Government finances – the mint with the hole
Five days before Mr Osborne gave his Autumn Statement the UK Government released its latest borrowing figures. They should have got more attention than they did.
Public sector net borrowing rose by £1.1 billion in October 2015 as compared with October 2014 to £8.2 billion for the month – the highest October level since 2009. The government borrowed £54.3 billion from 01 January to 31 October. That leaves just £15 billion available to borrow for the last five months of the fiscal year between now and April if Mr Osborne is to achieve his goal of borrowing no more than £69.5bn for the whole financial year. Headroom is tight.
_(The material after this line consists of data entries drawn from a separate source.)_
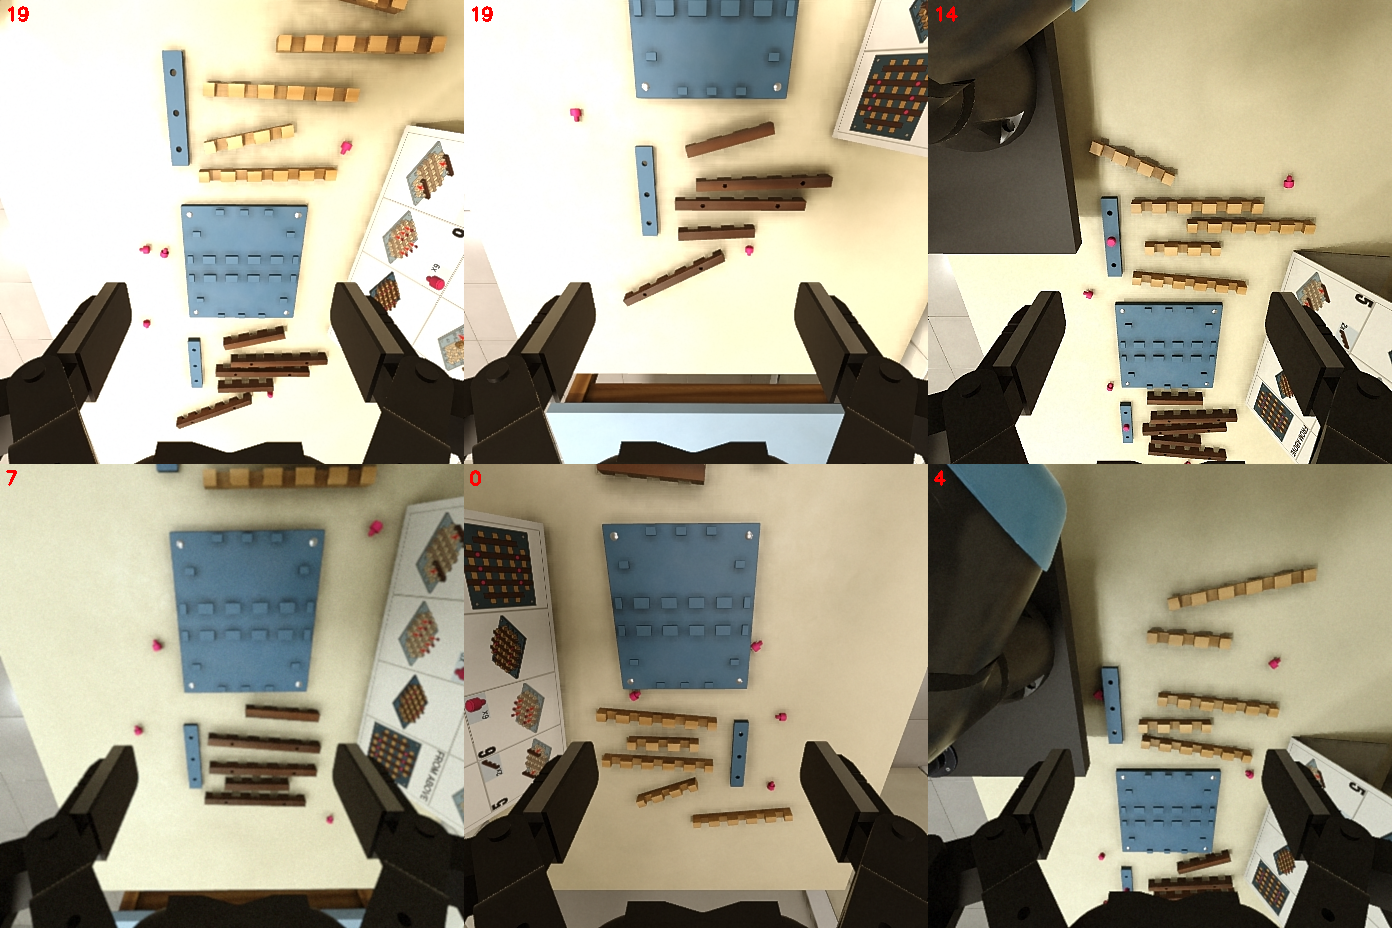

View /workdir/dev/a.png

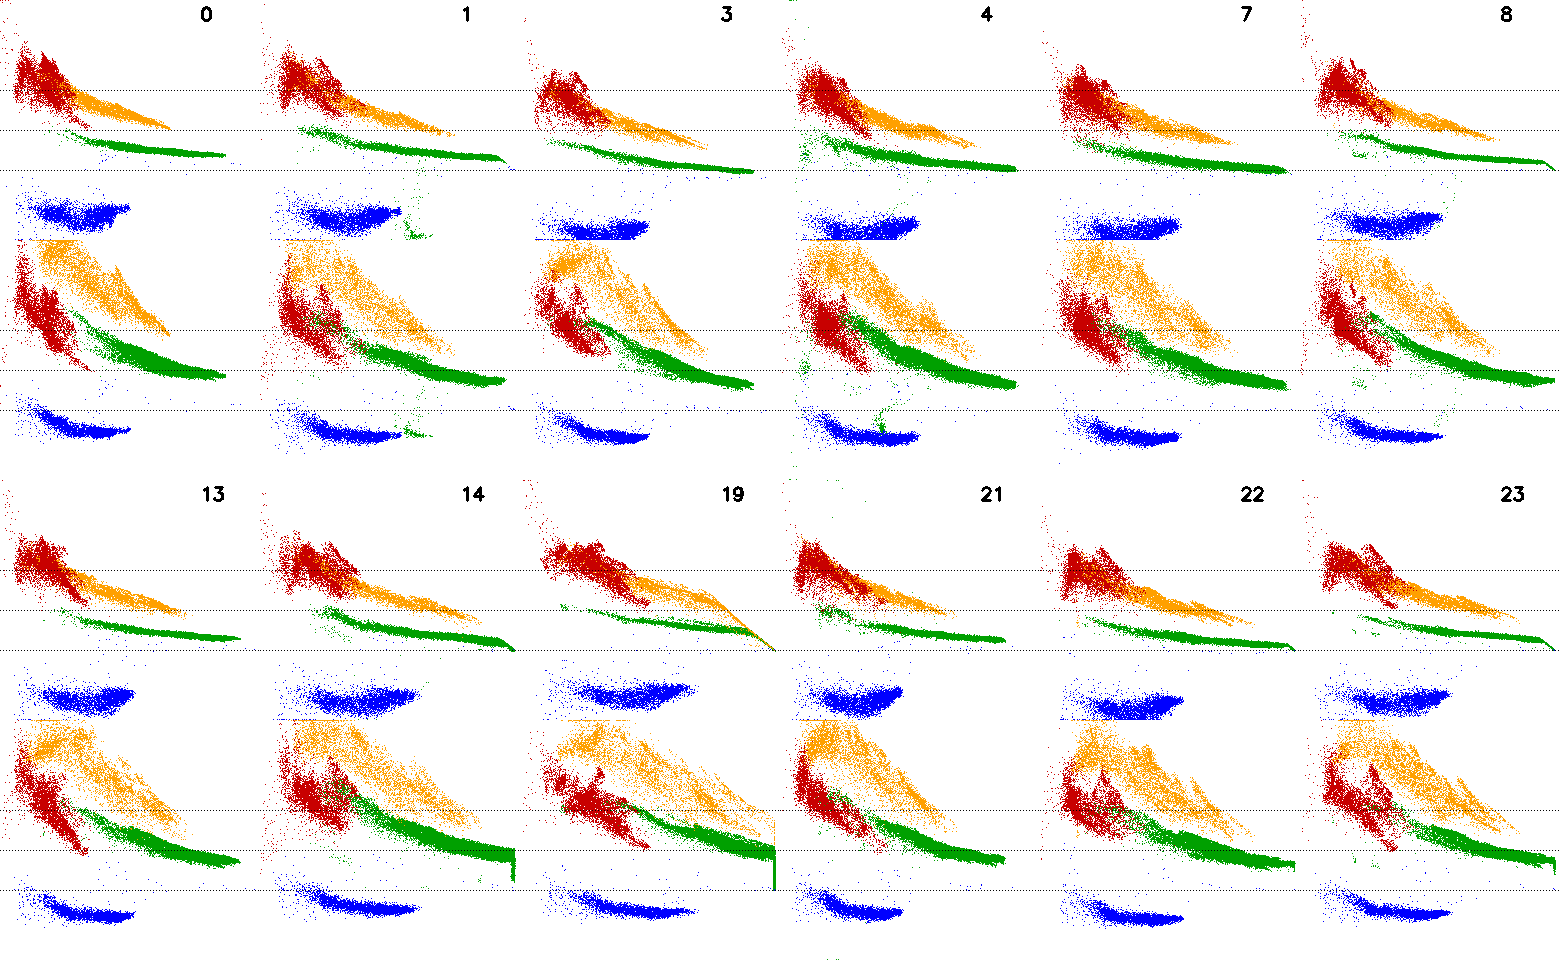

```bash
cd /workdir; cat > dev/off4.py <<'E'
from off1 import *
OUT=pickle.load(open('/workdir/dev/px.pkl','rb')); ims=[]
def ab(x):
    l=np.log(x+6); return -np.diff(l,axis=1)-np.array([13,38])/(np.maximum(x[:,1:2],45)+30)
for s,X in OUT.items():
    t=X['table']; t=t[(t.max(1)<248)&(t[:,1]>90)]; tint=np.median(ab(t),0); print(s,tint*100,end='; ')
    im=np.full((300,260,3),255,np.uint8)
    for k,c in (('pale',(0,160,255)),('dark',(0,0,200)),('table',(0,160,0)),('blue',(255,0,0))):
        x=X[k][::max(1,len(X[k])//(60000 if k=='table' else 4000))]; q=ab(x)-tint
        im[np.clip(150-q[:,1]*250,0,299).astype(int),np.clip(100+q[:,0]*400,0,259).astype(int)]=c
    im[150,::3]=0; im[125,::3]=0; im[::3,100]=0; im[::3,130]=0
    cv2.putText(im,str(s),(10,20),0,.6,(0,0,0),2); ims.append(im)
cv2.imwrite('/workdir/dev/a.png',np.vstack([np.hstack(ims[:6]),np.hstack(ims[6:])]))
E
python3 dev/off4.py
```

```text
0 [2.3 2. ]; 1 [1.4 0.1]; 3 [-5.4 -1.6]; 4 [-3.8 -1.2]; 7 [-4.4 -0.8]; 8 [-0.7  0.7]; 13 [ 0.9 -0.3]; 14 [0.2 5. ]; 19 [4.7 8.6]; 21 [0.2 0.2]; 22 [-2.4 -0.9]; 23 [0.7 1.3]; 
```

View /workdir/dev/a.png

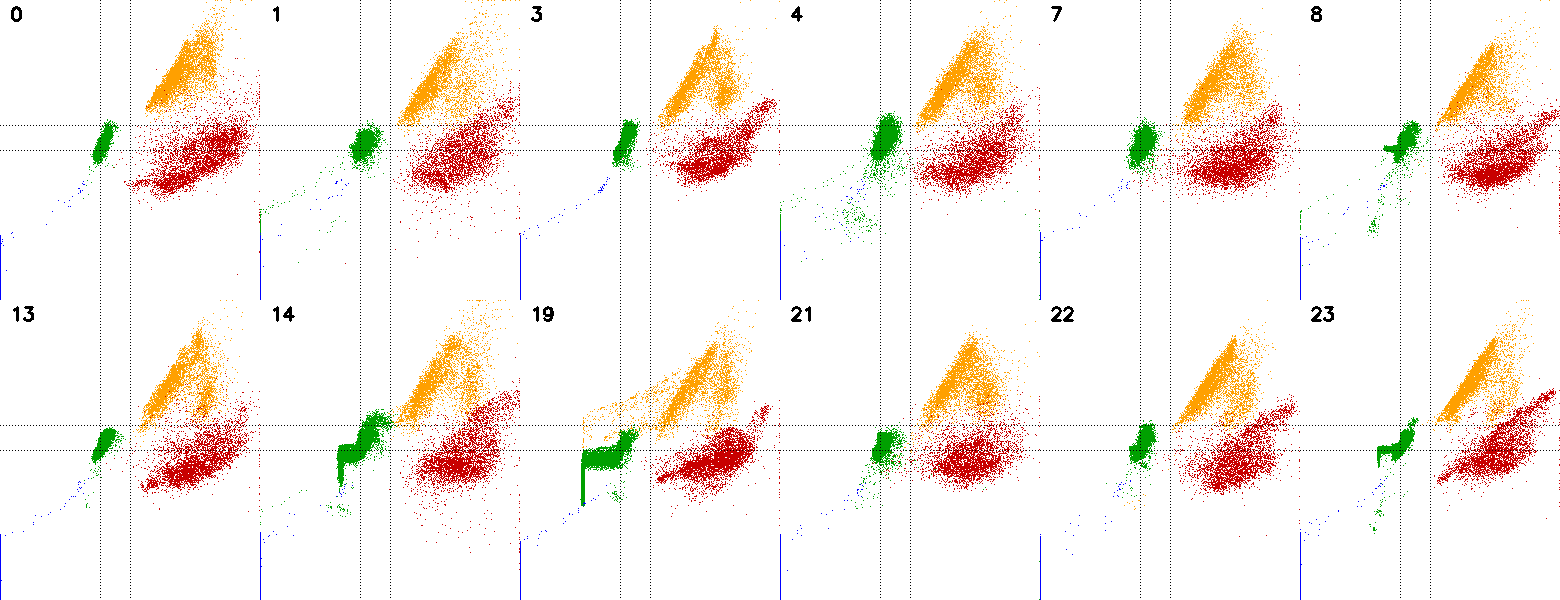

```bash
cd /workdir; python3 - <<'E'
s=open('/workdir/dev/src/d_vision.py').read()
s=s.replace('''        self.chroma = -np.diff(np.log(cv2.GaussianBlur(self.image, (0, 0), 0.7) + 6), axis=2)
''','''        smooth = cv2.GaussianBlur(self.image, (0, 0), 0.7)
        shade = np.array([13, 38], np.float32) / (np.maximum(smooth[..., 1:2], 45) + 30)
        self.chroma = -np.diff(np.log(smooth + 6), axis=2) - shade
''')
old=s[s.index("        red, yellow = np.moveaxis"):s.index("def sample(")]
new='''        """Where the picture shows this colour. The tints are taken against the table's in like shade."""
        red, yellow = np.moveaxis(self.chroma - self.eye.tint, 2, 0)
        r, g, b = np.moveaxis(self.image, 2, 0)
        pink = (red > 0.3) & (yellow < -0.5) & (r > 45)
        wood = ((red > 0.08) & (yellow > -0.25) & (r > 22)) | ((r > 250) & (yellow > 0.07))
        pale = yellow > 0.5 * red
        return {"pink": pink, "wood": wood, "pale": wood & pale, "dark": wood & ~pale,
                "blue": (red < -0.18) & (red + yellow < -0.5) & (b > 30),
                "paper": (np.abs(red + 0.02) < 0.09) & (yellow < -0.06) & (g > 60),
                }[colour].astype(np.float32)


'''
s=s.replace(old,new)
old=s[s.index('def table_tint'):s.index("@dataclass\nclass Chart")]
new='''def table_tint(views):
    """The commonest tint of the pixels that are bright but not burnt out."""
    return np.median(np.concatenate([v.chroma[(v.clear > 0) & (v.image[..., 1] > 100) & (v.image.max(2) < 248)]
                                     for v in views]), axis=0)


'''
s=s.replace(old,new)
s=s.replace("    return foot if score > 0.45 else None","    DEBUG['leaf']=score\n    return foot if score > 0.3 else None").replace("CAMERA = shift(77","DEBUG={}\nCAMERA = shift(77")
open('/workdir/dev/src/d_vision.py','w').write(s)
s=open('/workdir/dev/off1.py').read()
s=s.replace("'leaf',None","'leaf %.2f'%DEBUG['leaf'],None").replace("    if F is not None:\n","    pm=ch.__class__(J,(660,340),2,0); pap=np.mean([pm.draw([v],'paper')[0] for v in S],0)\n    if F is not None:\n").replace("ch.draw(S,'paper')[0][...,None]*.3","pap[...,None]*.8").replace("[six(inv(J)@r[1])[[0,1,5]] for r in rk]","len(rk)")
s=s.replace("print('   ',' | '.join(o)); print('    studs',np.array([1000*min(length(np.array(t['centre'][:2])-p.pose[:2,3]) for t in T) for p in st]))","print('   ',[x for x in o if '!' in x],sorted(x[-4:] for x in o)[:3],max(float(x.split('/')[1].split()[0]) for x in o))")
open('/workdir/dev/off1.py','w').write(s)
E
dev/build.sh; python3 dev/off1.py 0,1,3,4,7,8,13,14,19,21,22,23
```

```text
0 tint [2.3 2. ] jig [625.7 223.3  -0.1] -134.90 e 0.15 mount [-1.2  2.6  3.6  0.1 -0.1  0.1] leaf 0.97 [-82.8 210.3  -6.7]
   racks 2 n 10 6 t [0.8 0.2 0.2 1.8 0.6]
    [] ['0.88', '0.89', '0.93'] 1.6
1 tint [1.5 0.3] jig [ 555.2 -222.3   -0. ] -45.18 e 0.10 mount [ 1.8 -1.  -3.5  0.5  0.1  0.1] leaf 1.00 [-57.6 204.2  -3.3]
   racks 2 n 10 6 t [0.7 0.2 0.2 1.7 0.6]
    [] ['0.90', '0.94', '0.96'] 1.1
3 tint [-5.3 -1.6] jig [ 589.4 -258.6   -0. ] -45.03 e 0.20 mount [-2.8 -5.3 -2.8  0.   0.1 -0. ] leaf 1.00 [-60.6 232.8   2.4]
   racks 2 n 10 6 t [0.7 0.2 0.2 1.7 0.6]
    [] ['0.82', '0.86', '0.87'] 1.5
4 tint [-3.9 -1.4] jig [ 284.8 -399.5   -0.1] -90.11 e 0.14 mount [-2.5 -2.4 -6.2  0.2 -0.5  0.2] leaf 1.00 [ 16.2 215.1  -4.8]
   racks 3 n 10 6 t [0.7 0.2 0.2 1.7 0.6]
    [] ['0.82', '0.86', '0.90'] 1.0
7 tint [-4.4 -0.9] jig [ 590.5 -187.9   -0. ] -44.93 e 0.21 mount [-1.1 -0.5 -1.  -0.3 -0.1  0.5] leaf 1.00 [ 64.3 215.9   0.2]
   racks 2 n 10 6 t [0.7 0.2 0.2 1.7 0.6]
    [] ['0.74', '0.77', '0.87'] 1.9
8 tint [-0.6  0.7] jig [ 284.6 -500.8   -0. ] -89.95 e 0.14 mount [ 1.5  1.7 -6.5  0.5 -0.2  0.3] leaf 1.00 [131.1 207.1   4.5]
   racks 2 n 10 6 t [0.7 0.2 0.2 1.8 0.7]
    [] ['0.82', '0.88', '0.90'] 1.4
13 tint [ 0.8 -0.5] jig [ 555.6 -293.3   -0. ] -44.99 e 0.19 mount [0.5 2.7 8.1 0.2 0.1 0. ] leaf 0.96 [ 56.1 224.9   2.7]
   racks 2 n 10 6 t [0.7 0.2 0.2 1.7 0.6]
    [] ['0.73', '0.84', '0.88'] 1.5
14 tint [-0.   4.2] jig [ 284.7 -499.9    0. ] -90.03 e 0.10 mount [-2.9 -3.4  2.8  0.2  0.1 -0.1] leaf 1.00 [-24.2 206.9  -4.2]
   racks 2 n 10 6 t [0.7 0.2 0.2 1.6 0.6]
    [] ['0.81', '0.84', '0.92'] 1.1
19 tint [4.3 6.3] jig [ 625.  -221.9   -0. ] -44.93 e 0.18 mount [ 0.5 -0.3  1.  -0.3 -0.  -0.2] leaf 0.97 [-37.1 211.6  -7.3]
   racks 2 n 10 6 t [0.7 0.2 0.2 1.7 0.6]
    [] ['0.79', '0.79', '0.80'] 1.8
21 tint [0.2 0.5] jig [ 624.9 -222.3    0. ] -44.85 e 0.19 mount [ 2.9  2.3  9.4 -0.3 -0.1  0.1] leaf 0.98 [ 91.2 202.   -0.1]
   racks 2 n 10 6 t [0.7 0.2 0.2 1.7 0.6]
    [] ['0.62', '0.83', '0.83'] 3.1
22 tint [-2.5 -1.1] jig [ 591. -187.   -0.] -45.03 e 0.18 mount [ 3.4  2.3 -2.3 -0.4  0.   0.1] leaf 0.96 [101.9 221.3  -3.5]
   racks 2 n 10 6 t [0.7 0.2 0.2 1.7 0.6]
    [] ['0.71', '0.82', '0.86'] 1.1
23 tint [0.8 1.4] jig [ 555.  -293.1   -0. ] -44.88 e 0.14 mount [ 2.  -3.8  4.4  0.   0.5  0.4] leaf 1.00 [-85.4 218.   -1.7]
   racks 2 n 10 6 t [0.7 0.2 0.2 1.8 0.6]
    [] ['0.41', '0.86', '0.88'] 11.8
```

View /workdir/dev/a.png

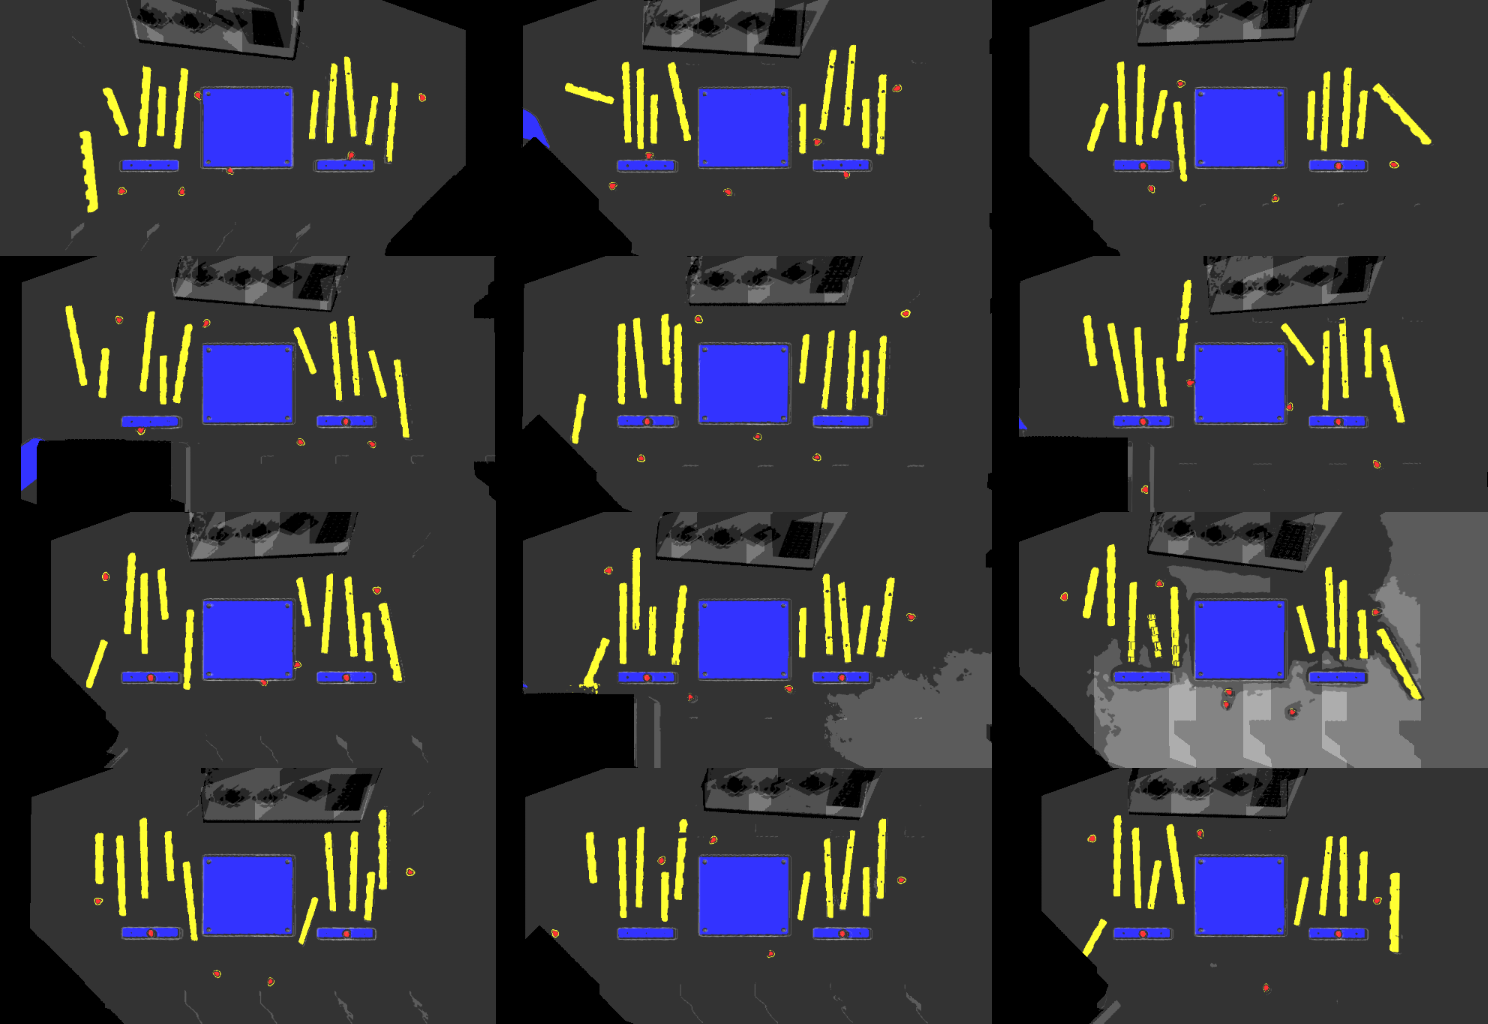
However, the budget deficit – the difference between tax revenues and government spending is falling, though more slowly than hoped. Not because of reduced spending but because of buoyant tax receipts. Spending – despite all the talk of austerity – has been rising inexorably. From April to October central government spending rose by 1.1% to £402.6 billion, not least because of increased spending on the NHS and on pensions. By 2019-20, government spending will reach a colossal £821 billion, although as a proportion of GDP it will be roughly the same. Any talk of Mr Osborne shrinking the state is overblown.
Ruth Miller, UK economist at Capital Economics, is forecasting borrowing this year of over £80 billion. The total national debt stood at £1.5 trillion at the end of October, or 80.5% of the UK GDP. According to the Autumn Statement (25 November) that ratio is due to rise to 83.1% of GDP by the end of this fiscal year and then to decline gradually to an estimated 71.3% in 2020-21.
Recall that when Mr Cameron became Prime Minister in 2010 the national debt was around £700 billion or about 67% of GDP. So, over the last five and a half years the national debt has more than doubled, even as the economy has recovered. In fact, Mr Osborne’s appetite for new debt makes Gordon Brown’s look anaemic. Dear old Mr Brown actually ran surpluses for much of his tenure at Number Eleven – something that Mr Osborne can only dream about. Of course, he would argue that he inherited a mess.
Now so long as national income from tax receipts and asset sales is less than total government spending, there will be a deficit; and for each deficit there is a corresponding increase in the national debt. As the debt rises so, all things being equal, the interest cost arising on that debt increases also.
My simple point here is that the interest cost of the national debt, despite the current super-low interest rates the government enjoys (as do other governments) is still set to rise as a proportion of total expenditure. The cost of interest on the national debt outstripped spending on defence years ago and is now chasing the education budget. This means that the government’s financial well-being is extremely vulnerable to any unforeseen rise in borrowing costs.
So – unlikely as it is – an increase in rates to 2% would hugely increase the cost of issuing new debt and would blow Mr Osborne’s forecasts out of the water.
This leads me to a strange reflection. The government (and not just the UK government) has a huge interest (forgive the pun) in keeping rates low. The central bankers (although they are notionally independent) know this. If they were to raise rates, the government would go bust and there would be another crash – which would make such a rise in rates self-defeating (even though economically logical). Therefore, they won’t do it.
As I wrote recently on these pages, the longer rates remain low, the more difficult it will be to raise them at all. Now it appears that it would be suicide. Fiscal and monetary policy have therefore merged in a suicide pact. Strange times.